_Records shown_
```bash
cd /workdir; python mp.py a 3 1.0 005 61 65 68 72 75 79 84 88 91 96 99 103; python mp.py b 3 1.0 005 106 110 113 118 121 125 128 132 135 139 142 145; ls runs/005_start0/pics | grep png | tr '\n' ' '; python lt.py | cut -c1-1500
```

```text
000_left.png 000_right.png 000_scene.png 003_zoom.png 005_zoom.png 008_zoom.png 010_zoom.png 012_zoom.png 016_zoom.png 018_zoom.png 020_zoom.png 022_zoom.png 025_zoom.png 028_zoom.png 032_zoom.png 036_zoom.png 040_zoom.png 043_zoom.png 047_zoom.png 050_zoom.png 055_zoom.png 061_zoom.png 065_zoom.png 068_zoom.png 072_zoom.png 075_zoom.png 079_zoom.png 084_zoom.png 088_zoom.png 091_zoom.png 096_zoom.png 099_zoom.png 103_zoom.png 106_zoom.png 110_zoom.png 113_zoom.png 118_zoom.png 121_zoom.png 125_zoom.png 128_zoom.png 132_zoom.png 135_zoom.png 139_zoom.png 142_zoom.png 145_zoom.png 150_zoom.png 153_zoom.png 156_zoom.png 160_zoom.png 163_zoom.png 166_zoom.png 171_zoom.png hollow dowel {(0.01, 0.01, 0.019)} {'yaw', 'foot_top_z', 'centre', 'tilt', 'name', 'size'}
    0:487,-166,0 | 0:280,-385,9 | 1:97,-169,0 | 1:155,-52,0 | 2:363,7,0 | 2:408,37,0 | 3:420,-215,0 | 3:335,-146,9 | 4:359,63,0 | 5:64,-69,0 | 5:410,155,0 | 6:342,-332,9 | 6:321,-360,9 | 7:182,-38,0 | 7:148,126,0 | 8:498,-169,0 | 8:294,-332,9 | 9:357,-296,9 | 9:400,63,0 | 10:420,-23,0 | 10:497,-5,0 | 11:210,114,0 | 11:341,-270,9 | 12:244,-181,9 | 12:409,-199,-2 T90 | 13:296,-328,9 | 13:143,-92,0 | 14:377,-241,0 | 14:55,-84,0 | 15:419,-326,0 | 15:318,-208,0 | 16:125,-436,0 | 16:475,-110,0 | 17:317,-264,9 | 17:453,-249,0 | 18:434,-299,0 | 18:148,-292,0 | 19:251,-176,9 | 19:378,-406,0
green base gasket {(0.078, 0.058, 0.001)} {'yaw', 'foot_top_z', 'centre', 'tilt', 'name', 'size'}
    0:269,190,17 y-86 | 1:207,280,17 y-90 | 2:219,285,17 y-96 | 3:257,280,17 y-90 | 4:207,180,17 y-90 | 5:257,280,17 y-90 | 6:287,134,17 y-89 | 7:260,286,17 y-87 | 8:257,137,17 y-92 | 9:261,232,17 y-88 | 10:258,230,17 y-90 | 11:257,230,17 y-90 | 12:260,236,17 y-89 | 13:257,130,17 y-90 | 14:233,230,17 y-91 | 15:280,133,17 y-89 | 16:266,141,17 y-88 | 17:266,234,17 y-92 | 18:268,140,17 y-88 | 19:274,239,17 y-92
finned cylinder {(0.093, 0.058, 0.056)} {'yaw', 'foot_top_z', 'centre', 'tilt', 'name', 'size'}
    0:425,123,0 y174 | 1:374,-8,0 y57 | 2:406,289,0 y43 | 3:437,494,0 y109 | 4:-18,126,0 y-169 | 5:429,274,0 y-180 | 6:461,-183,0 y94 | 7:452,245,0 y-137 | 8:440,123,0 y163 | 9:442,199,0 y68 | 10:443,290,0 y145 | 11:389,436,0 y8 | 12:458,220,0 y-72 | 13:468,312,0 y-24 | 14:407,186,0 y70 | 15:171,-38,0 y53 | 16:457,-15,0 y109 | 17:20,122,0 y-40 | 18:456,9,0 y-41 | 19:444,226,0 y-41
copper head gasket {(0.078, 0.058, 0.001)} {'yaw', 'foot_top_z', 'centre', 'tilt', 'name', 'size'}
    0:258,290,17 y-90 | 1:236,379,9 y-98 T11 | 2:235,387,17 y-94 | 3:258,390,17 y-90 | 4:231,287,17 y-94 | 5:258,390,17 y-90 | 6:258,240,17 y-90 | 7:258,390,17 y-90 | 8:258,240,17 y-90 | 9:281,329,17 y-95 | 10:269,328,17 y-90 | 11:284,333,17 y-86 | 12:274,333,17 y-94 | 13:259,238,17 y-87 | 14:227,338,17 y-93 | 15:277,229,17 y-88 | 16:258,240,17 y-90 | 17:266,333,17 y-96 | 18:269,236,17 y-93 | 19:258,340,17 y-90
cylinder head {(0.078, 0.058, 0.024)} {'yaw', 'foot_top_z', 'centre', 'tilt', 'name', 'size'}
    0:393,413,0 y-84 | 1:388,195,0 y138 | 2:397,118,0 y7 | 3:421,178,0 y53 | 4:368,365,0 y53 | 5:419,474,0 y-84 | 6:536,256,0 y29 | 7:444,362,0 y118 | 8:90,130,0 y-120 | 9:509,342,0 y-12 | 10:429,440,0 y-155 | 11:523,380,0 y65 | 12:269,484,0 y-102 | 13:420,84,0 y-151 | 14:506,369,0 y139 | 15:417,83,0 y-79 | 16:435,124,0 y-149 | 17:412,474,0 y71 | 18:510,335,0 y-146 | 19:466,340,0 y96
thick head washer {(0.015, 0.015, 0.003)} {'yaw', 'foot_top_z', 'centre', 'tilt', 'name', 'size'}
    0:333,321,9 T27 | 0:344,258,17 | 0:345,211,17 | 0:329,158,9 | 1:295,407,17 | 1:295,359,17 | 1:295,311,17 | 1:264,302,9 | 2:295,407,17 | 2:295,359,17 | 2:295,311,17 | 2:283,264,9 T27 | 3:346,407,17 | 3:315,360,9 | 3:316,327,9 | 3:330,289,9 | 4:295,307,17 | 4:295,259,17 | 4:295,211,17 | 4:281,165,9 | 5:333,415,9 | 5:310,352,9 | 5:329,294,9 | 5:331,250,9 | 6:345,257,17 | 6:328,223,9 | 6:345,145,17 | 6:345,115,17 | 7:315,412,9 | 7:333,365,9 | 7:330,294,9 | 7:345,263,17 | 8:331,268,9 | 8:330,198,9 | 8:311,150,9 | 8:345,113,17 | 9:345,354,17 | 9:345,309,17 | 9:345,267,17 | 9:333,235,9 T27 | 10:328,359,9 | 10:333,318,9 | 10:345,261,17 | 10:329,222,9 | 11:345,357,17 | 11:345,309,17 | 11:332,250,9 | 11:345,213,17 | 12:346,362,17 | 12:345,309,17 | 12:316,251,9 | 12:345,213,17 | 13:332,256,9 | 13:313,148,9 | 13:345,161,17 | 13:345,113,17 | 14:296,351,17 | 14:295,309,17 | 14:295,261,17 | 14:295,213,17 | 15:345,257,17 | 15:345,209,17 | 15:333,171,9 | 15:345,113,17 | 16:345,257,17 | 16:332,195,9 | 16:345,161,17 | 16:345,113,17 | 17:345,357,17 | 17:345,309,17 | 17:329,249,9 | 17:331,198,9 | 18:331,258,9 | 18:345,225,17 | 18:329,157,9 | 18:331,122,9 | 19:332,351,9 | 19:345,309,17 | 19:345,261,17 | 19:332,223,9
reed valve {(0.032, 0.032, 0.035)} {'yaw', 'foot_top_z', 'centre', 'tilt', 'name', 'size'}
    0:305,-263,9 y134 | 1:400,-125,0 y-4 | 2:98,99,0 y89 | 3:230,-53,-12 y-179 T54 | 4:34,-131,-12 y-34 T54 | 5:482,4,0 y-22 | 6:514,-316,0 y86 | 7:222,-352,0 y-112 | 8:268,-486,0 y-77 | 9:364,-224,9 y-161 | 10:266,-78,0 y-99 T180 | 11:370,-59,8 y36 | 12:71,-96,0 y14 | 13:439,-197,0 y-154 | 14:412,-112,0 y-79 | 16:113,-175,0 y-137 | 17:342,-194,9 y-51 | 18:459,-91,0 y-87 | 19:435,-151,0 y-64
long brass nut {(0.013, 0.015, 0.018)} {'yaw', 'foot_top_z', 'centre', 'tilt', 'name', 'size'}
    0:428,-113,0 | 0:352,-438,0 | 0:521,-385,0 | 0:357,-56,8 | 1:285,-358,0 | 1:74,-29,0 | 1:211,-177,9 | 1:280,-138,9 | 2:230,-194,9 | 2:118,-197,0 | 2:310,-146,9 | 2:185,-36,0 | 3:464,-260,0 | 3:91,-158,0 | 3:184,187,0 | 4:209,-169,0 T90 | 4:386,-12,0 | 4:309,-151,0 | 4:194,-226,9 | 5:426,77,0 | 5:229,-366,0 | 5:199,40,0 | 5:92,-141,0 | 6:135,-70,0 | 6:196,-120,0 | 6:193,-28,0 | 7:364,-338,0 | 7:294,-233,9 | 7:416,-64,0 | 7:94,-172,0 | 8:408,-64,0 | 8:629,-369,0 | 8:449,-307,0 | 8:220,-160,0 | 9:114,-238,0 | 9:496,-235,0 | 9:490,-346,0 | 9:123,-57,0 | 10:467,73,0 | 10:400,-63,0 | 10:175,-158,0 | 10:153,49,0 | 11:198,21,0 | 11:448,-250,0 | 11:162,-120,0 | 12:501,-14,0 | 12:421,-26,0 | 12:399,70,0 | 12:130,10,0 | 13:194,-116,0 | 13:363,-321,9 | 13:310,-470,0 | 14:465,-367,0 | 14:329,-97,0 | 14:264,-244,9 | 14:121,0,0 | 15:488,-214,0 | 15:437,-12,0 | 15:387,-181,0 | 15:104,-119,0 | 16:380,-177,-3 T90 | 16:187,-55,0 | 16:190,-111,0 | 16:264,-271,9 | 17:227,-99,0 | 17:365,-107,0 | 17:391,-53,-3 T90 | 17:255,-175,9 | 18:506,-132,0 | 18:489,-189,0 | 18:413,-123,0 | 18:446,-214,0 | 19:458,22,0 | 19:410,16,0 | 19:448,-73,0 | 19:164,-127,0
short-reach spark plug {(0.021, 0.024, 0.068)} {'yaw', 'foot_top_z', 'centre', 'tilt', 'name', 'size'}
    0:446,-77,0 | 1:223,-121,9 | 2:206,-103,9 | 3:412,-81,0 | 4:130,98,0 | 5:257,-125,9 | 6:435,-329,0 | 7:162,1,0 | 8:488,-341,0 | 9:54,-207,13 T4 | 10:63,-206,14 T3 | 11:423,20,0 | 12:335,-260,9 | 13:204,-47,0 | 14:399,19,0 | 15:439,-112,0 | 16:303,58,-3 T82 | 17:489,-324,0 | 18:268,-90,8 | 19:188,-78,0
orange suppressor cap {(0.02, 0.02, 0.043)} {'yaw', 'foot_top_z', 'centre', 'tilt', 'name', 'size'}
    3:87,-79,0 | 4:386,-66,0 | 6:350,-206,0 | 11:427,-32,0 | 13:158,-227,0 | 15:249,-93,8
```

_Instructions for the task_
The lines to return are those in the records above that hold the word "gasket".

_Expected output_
green base gasket {(0.078, 0.058, 0.001)} {'yaw', 'foot_top_z', 'centre', 'tilt', 'name', 'size'}
copper head gasket {(0.078, 0.058, 0.001)} {'yaw', 'foot_top_z', 'centre', 'tilt', 'name', 'size'}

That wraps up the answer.